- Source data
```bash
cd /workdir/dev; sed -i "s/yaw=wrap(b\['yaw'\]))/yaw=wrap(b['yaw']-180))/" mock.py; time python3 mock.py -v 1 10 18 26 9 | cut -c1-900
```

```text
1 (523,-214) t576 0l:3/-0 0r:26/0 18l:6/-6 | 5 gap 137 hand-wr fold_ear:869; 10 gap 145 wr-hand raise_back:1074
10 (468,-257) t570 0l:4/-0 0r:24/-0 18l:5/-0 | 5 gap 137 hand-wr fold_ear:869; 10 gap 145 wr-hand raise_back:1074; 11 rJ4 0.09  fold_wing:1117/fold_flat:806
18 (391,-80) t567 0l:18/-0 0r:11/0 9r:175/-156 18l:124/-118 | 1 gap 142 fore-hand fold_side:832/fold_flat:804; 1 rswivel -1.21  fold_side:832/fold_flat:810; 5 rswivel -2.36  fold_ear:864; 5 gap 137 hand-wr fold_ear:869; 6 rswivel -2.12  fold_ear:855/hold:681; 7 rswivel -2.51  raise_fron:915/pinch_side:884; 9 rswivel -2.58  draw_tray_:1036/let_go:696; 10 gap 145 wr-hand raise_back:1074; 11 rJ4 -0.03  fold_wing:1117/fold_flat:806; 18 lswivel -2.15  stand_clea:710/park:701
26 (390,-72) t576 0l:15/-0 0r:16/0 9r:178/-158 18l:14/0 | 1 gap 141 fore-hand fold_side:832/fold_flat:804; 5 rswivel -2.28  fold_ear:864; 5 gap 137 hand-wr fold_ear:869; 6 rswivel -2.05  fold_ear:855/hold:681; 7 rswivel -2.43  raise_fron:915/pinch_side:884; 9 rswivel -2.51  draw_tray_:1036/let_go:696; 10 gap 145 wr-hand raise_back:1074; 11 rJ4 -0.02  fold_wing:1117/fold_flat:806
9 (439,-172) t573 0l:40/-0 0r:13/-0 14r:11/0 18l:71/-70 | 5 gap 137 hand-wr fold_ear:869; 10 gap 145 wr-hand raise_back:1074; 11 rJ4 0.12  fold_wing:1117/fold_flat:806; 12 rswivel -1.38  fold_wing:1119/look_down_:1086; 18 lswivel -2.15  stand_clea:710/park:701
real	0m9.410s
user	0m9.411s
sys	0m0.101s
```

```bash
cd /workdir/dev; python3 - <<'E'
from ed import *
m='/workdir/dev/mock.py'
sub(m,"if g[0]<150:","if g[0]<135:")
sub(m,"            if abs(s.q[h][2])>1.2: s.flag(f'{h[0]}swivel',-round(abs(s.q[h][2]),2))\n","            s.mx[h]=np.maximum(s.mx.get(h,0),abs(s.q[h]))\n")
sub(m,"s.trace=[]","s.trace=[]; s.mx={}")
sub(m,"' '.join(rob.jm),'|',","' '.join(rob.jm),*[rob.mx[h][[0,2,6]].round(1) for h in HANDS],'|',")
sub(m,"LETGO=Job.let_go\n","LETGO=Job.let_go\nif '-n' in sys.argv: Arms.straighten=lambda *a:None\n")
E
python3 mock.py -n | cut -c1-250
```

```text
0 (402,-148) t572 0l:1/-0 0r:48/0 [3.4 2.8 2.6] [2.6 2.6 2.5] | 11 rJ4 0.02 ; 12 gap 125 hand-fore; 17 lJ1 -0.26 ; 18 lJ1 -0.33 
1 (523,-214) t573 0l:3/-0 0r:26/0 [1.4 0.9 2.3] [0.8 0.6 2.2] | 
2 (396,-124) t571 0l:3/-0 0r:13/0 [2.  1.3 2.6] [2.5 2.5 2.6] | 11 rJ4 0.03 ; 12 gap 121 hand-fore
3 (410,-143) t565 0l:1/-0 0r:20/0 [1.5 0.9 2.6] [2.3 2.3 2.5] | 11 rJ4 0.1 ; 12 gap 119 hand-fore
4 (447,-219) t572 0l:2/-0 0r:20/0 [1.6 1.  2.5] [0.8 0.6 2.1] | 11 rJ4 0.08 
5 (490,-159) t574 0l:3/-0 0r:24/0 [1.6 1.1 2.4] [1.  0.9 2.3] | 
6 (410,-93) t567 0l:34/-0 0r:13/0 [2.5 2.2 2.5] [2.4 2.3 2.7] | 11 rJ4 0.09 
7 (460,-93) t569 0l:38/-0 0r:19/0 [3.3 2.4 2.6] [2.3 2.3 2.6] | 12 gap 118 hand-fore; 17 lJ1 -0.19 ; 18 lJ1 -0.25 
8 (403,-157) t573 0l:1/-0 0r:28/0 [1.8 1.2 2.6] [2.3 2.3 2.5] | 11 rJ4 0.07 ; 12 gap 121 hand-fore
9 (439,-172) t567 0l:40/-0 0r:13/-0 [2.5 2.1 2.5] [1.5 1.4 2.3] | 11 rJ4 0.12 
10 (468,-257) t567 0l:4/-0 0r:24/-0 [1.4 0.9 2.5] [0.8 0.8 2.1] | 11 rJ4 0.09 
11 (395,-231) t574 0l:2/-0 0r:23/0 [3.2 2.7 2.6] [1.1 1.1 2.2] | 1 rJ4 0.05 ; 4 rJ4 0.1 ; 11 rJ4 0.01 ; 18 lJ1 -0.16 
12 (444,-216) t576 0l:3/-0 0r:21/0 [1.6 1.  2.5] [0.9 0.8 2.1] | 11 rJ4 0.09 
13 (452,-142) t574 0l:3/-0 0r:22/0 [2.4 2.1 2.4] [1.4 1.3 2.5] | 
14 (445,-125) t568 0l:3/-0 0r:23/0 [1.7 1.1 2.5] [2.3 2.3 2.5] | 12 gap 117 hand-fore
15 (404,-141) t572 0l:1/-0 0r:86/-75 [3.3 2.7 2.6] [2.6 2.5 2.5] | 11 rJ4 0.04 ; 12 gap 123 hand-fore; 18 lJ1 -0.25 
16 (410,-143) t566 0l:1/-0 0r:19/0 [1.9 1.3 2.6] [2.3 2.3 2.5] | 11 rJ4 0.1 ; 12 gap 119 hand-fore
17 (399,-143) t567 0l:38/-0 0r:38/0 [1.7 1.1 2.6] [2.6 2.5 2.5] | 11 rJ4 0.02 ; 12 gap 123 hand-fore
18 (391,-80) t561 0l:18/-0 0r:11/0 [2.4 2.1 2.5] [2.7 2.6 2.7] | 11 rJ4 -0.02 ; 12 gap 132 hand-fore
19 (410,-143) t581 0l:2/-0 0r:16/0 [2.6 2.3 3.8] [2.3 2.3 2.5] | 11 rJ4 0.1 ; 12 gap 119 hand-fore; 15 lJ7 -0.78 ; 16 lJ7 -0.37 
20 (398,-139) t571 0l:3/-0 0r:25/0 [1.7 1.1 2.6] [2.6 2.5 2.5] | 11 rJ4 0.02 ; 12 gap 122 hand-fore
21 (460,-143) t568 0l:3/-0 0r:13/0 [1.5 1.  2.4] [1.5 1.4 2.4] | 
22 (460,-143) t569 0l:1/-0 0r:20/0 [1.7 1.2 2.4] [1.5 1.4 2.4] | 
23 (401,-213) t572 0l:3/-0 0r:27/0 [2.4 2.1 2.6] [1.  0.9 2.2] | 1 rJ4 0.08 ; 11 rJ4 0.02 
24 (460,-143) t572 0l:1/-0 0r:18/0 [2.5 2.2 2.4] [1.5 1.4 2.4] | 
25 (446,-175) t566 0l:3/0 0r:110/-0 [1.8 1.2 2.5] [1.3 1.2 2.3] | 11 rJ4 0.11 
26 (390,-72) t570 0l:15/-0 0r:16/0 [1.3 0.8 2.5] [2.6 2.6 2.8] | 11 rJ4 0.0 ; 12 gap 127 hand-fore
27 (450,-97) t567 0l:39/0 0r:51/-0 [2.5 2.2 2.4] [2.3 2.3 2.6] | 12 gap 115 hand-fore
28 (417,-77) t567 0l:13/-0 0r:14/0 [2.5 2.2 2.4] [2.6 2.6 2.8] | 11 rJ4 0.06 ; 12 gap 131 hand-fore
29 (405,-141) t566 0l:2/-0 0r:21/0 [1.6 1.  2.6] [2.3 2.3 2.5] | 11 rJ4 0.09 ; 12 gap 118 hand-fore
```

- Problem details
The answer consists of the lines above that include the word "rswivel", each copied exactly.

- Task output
18 (391,-80) t567 0l:18/-0 0r:11/0 9r:175/-156 18l:124/-118 | 1 gap 142 fore-hand fold_side:832/fold_flat:804; 1 rswivel -1.21  fold_side:832/fold_flat:810; 5 rswivel -2.36  fold_ear:864; 5 gap 137 hand-wr fold_ear:869; 6 rswivel -2.12  fold_ear:855/hold:681; 7 rswivel -2.51  raise_fron:915/pinch_side:884; 9 rswivel -2.58  draw_tray_:1036/let_go:696; 10 gap 145 wr-hand raise_back:1074; 11 rJ4 -0.03  fold_wing:1117/fold_flat:806; 18 lswivel -2.15  stand_clea:710/park:701
26 (390,-72) t576 0l:15/-0 0r:16/0 9r:178/-158 18l:14/0 | 1 gap 141 fore-hand fold_side:832/fold_flat:804; 5 rswivel -2.28  fold_ear:864; 5 gap 137 hand-wr fold_ear:869; 6 rswivel -2.05  fold_ear:855/hold:681; 7 rswivel -2.43  raise_fron:915/pinch_side:884; 9 rswivel -2.51  draw_tray_:1036/let_go:696; 10 gap 145 wr-hand raise_back:1074; 11 rJ4 -0.02  fold_wing:1117/fold_flat:806
9 (439,-172) t573 0l:40/-0 0r:13/-0 14r:11/0 18l:71/-70 | 5 gap 137 hand-wr fold_ear:869; 10 gap 145 wr-hand raise_back:1074; 11 rJ4 0.12  fold_wing:1117/fold_flat:806; 12 rswivel -1.38  fold_wing:1119/look_down_:1086; 18 lswivel -2.15  stand_clea:710/park:701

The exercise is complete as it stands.